Yiadom-Boakye clearly doesn’t loathe the great tradition of oil painting. She can’t do enough of it. Her approach may pass for postmodern but it is saturated in painterly erudition. For there is a long history of portraits that look like painted fictions, and she knows it – distilling that narrative quality while removing references to actual persons. The Ventricular shows a man in a red shirt spreading his arms over a red sofa, vividly recalling the intimate pastels of Degas while also being a Crucifixion. The young man who stands in a strange medium of aquamarine blueness, as if under water, wearing a frilly collar like a clown in A Passion Like No Other gazes outwards with the intense solitude of the rococo artist Watteau’s triste harlequin Gilles, someone caught on the anxious borderline between theatre and life.

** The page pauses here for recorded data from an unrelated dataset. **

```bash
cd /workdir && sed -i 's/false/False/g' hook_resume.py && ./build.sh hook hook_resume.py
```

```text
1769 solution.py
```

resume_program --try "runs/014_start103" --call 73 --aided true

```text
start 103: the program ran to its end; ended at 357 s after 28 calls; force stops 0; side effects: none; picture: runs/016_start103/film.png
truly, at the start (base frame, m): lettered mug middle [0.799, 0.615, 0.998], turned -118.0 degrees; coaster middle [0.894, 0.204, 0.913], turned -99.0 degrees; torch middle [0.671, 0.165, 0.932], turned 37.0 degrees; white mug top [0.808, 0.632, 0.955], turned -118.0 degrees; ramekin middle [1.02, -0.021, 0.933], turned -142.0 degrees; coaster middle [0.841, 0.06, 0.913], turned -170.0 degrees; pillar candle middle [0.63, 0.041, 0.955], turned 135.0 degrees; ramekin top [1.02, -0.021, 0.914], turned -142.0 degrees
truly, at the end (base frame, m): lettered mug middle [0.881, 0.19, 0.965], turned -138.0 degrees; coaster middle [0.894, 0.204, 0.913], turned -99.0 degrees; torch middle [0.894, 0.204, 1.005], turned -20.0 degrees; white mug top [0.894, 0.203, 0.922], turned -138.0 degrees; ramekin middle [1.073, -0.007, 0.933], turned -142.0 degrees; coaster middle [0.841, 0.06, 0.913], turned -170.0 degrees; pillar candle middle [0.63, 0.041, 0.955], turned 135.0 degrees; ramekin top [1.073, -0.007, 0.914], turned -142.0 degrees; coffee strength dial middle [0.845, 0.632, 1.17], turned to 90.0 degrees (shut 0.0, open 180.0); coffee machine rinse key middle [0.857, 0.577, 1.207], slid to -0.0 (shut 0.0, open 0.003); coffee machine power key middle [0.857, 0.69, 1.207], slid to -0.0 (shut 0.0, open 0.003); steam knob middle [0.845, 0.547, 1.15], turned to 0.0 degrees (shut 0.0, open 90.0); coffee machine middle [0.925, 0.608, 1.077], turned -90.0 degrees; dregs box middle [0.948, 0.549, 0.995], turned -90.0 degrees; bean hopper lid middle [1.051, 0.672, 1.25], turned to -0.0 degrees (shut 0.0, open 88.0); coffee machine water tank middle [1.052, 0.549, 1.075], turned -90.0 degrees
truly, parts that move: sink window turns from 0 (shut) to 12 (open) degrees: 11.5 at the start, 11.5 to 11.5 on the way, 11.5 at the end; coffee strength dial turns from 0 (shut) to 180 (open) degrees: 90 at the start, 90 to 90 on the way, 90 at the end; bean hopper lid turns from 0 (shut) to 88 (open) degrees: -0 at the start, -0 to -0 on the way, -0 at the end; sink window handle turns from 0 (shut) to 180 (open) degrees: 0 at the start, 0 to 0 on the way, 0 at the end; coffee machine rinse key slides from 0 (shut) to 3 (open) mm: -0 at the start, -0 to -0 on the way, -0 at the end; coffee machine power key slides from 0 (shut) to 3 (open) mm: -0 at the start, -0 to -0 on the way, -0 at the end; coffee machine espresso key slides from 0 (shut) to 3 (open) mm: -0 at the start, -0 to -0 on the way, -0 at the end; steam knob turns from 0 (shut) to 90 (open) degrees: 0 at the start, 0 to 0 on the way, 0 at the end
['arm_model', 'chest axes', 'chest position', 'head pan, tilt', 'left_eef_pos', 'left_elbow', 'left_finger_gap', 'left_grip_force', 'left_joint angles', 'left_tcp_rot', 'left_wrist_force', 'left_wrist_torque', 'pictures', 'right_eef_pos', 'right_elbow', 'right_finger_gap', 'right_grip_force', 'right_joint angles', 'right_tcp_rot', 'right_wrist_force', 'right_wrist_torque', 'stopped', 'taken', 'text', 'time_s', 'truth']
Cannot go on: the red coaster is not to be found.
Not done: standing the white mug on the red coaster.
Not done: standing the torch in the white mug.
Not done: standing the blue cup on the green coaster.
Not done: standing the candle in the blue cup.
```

Similarly trapped in the flashlight is the young man in For the Sake of Angels, one of the most “real” paintings here – except it’s another fantasy. Wearing an immaculate white shirt and jacket, harshly illuminated by electric spots, he might be a model on a shoot. But he’s unhappy in the role and turns his face away, casting a bleak shadow on the wall as he suffers in the light. This, too, has its old masterly echoes – specifically how Velázquez captures the sadness of the model in the Rokeby Venus, where a nude showing us her back reveals her misery in a mirror.

A journey into the imagination ... Condor and the Mole, 2011. Photograph: Courtesy of Lynette Yiadom-Boakye

Light is brutal, public. Shadows hold freedom and introspection. This show is a journey into strange, tenebrous places of the imagination. Again and again Yiadom-Boakye portrays black faces in darkness. It’s her deepest foray into the past of painting: into the realm of chiaroscuro, the melting luxury of shadows that reached its apogee in the Dutch golden age, when Rembrandt and his pupils basked in nighttime settings that intimate the soul.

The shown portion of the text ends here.